Quickflix claims paid user growth but admits it is losing $850,000 a quarter
Streaming service Quickflix has reported an 11 per cent drop in its number of trial subscribers, but claims its paying customers have risen 6 per cent in the last quarter during which awareness of SVOD services rose dramatically.
Between January and March, when new services Stan and Netflix launched and Presto overhauled its offering, Quickflix claims its subscribers lifted by 6,400 to 123,553 compared to the last quarter of 2014, it told the Australian Securities Exchange this afternoon.
However the number of customers on free trials had dropped from 19,564 to 17,348 between December and March. The accounts also showed the company is losing around $850,000 a quarter, with just $1.26m in cash on hand.

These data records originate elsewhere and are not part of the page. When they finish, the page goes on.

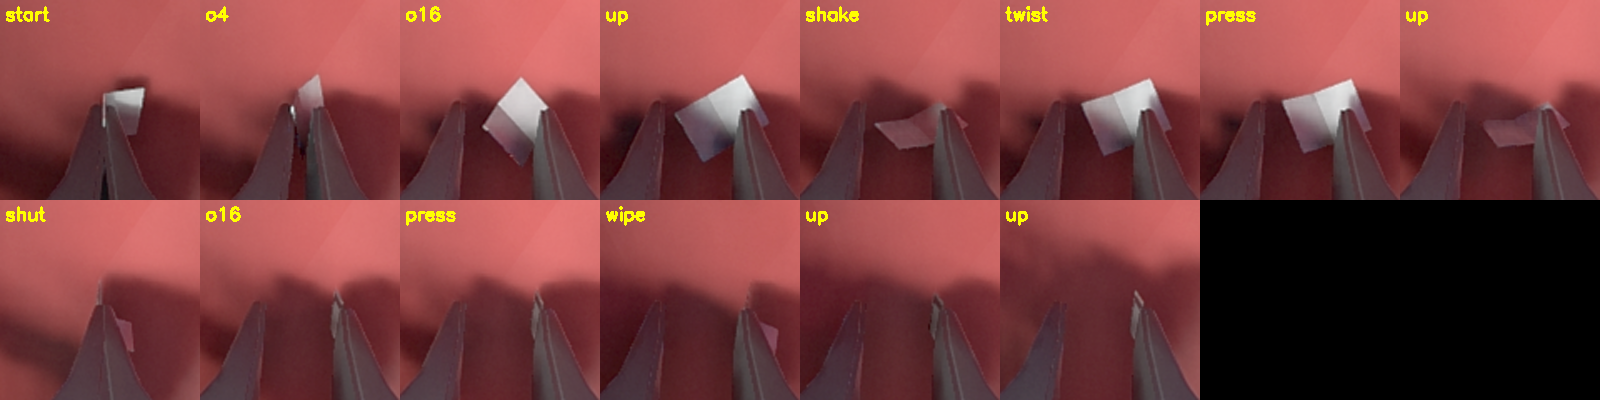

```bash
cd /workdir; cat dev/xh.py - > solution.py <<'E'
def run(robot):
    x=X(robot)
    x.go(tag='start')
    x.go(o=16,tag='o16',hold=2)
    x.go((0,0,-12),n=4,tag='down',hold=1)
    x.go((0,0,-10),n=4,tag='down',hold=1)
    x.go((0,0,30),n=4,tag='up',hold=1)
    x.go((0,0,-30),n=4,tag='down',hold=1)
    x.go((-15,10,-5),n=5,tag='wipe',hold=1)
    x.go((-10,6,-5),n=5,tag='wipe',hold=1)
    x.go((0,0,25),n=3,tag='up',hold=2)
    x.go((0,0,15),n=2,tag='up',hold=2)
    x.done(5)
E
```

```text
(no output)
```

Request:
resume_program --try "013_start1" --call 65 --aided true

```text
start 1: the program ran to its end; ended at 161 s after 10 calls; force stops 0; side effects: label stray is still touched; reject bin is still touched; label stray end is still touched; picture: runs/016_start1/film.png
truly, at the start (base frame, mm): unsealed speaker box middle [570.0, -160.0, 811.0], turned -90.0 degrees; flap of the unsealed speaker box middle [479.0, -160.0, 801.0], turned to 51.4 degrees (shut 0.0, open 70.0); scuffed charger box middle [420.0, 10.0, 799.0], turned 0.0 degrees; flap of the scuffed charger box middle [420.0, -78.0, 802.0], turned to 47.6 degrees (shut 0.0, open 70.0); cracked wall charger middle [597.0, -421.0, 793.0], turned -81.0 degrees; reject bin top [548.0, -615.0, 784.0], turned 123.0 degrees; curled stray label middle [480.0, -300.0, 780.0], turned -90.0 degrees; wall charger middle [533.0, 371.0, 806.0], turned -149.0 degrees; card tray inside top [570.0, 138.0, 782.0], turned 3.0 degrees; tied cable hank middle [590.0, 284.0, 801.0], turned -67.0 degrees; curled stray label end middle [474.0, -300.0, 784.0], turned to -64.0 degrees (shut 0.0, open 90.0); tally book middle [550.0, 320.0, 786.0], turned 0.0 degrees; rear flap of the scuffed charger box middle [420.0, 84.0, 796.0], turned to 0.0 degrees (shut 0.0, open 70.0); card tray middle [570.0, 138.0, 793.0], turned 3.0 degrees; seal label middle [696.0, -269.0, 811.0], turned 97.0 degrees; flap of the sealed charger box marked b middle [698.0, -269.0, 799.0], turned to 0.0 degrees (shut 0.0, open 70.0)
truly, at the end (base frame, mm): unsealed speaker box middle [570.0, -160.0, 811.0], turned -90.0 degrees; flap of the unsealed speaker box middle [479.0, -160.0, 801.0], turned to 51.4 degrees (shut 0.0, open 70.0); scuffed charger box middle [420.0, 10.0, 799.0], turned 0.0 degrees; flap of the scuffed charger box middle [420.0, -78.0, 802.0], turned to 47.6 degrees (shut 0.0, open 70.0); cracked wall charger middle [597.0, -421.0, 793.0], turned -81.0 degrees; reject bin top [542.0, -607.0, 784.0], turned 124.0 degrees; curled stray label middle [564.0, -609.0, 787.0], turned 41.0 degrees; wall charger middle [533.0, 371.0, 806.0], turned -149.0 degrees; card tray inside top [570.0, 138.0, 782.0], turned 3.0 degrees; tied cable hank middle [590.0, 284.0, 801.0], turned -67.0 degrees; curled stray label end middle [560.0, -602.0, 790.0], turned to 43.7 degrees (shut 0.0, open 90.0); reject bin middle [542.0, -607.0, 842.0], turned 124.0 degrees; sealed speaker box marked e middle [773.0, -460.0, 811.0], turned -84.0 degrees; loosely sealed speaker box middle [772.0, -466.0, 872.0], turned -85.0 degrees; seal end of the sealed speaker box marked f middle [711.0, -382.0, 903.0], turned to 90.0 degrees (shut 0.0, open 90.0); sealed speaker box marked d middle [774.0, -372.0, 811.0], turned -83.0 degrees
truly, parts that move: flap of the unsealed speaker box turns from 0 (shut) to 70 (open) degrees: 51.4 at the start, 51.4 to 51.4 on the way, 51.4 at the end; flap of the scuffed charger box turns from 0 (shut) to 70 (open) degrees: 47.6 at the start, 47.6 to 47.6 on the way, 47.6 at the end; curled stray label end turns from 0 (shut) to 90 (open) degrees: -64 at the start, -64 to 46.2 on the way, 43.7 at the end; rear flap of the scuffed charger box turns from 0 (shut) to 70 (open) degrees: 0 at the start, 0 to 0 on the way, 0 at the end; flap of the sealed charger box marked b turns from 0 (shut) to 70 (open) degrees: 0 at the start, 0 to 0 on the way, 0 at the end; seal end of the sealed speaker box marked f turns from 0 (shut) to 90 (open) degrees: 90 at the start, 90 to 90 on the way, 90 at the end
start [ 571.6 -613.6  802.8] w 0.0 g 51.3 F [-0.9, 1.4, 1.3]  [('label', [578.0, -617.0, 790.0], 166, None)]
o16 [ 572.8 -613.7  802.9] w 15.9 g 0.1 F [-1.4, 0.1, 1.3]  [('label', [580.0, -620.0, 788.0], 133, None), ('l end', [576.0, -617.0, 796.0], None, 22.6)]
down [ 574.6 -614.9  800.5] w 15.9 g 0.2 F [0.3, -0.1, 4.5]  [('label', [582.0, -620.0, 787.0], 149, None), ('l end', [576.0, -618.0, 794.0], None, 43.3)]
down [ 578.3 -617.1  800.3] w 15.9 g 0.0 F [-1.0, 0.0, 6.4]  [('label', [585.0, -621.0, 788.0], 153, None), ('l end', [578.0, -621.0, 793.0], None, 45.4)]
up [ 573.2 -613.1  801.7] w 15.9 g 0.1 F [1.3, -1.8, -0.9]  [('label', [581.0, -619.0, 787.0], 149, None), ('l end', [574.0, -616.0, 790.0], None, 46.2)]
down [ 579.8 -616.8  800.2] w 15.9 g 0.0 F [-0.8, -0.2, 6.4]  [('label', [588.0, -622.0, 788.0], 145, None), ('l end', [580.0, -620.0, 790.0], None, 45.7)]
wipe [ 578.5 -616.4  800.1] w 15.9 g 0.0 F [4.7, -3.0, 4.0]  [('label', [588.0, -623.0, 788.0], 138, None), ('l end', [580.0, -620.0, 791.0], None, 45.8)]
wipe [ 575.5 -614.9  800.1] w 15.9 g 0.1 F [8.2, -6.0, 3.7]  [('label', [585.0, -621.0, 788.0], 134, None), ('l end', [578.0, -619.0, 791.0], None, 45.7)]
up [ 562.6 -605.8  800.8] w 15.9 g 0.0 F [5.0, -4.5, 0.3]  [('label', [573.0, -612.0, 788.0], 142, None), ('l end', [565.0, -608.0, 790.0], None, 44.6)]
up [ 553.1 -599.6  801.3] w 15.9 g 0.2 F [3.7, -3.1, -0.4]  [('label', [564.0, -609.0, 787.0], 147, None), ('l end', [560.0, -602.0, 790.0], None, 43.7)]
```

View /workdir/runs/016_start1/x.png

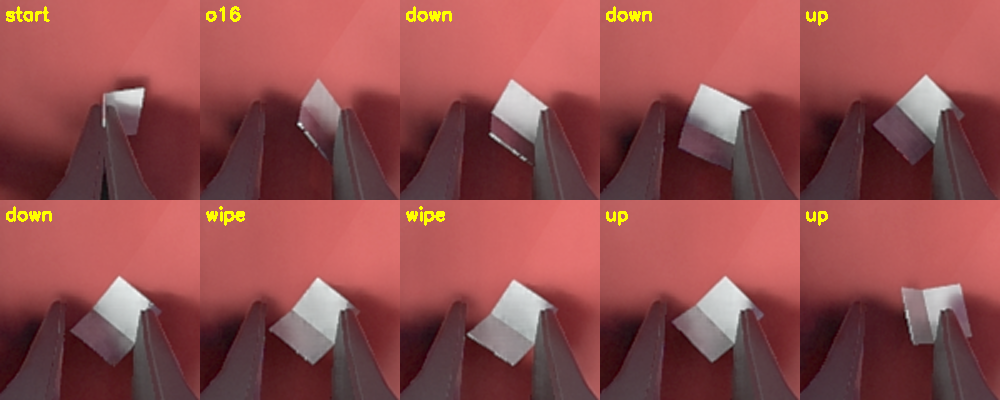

In its statement the company said it is in discussions to “continue to progress with certain industry parties and investors in relation to growth opportunities with Quickflix.”
Year on year paid subscribers were up 4 per cent to 123,553, following a decline last quarter, although its churn rate of paying customers was 35 per cent year on year and 41 per cent quarter on quarter.
The online streaming service, run by Stephen Langsford, has previously signalled it would look for more capital raising from investors as the former DVD rental company seeks to develop a sustainable business model to take on its rivals.
The company’s attempt to bring in $5.7m in a capital raising and fund an extensive below the line marketing effort to ward off intensifying competition brought in just $650,000 from investors earlier this year.
Shares in the company today rose 33 per cent to $0.002 off the back of Friday’s record low price of $0.001, which gave Quickflix a market capitalisation of just $1.85m.
Last year StreamCo, the parent company of rival Stan, took a $1m stake in Quickflix with redemption rights should the company face a “liquidation event”. Since then Quickflix’s share price has continued to slide.
Nic Christensen
good grief…..just do the right thing, shut the doors and move on….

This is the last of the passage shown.